I don’t remember much after that. I was in a daze on my way home and for the next few days. I went to Game 7. Was in the second to last row in the bottom level behind the plate (Diamond club section). Even ate at the restaurant before the game. Rubbed elbows with Arsenio Hall, Jim Edmonds, John Travolta. Got my ticket signed by Willie Mays. If it weren’t for that ticket as proof, I’d think the whole chain of events was a dream.
Wise words by wcw: "Nobody cares about your Pokemon."
"There’s a new celebrity inside the organization, and it’s a three-foot inanimate object," - Larry Baer, my adopted son.
If it were against any other team, I would have cheered whole-heartedly for the Angels & their fans (not the crowd of Dodger fans who bought their Angel gear that week). When the Angels beat the Twins I said “Oh shit” to myself. Knowing that if the Giants beat the Cardinals I was going to be alienated for a second time from the home crowd during a world series.
And I had just bought a Ranger hat in July last year (at a game vs. the Cubs) to support my new second favorite team. My previous two “second favorite teams”: The Angels (retired 2002) and the A’s (retired 1989). I haven’t worn my Giants gear much this year in DFW. I was hoping if the Rangers had beaten the Cardinals we would all be able to laugh about 2010 together.
Maybe next year.
Wise words by wcw: "Nobody cares about your Pokemon."
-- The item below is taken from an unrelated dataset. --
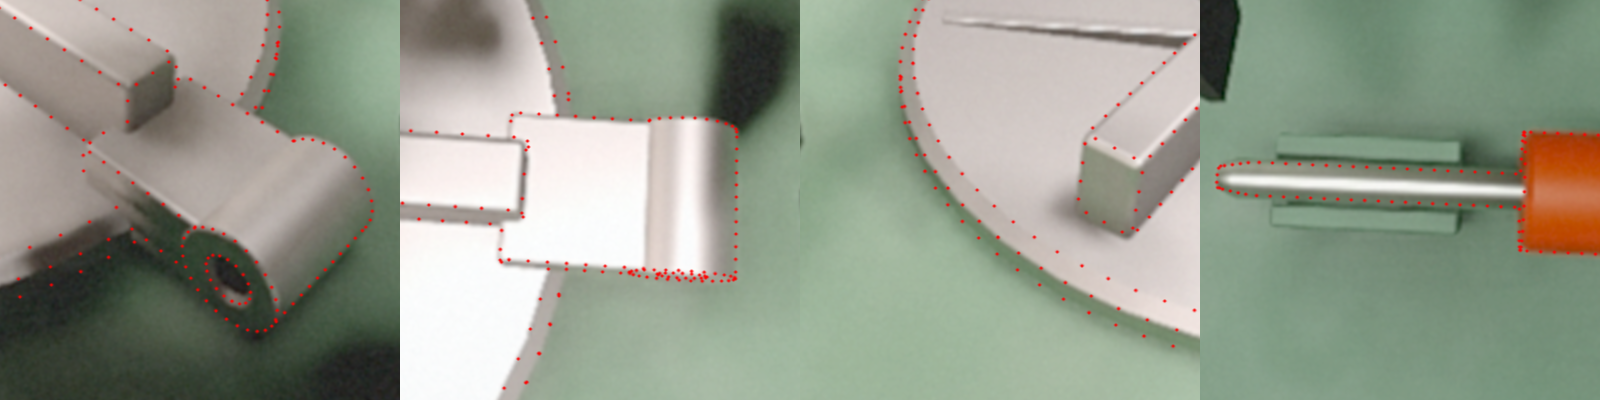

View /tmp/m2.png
"There’s a new celebrity inside the organization, and it’s a three-foot inanimate object," - Larry Baer, my adopted son.
I was in San Diego...
Watching it at a friend’s place, with several people who had grown up in Orange County, and who were “casual” Angels fans, which was really aggravating. I think I would have preferred to watch it with more hardcore Angel fans – at least they have some skin in the game. Instead, I heard a lot of “Awwww”. “that was a ‘neat’ comeback”. “They are such a ‘nice’ team”, “they deserve ‘good’ things”. Bleh…
A couple of oddities, after being able to finally look at the box score of G6 in detail. I was drunk, but I literally remember the score going from 5-4, to game over, in what seemed like 1 minute (including the commercial break between the 8th and 9th). But this couldn’t have been the case:
- There were 0 outs in the 8th when Glaus hit the go ahead double. I didn’t realize this, and makes me actually feel a little better about the outcome, compared to what the Rangers just went through.
- There were literally 35 pitches thrown between the go ahead double and the end of the game. This must have taken at least 10 minutes, I just don’t remember it this way.
As for G7, as another person posted, the whole game was a blur. I remember some action at the start (more by the Angels), and then nothing happening for the rest of the game. Very predictable, and very boring. I still hate Lackey to this day, and his professional and personal struggles lately have left me with a half smile (sad to say).
But, on the question of has G6 been officially exorcised? For me, yes and no. The 2002 team was probably my second favorite in my lifetime, behind the 1993 team. The core of the 2002 team had been there for many years, and I had really gotten attached to them.
Conversely, the 2010 team seemed like a nice collection of guys, some having a longer tenure. But I think most of the team hadn’t been there more than 2 years. Another interesting poll question: Given the choice, would you have rather had the 2002 team win it all, or the 2010 team? I’d vote for 2002.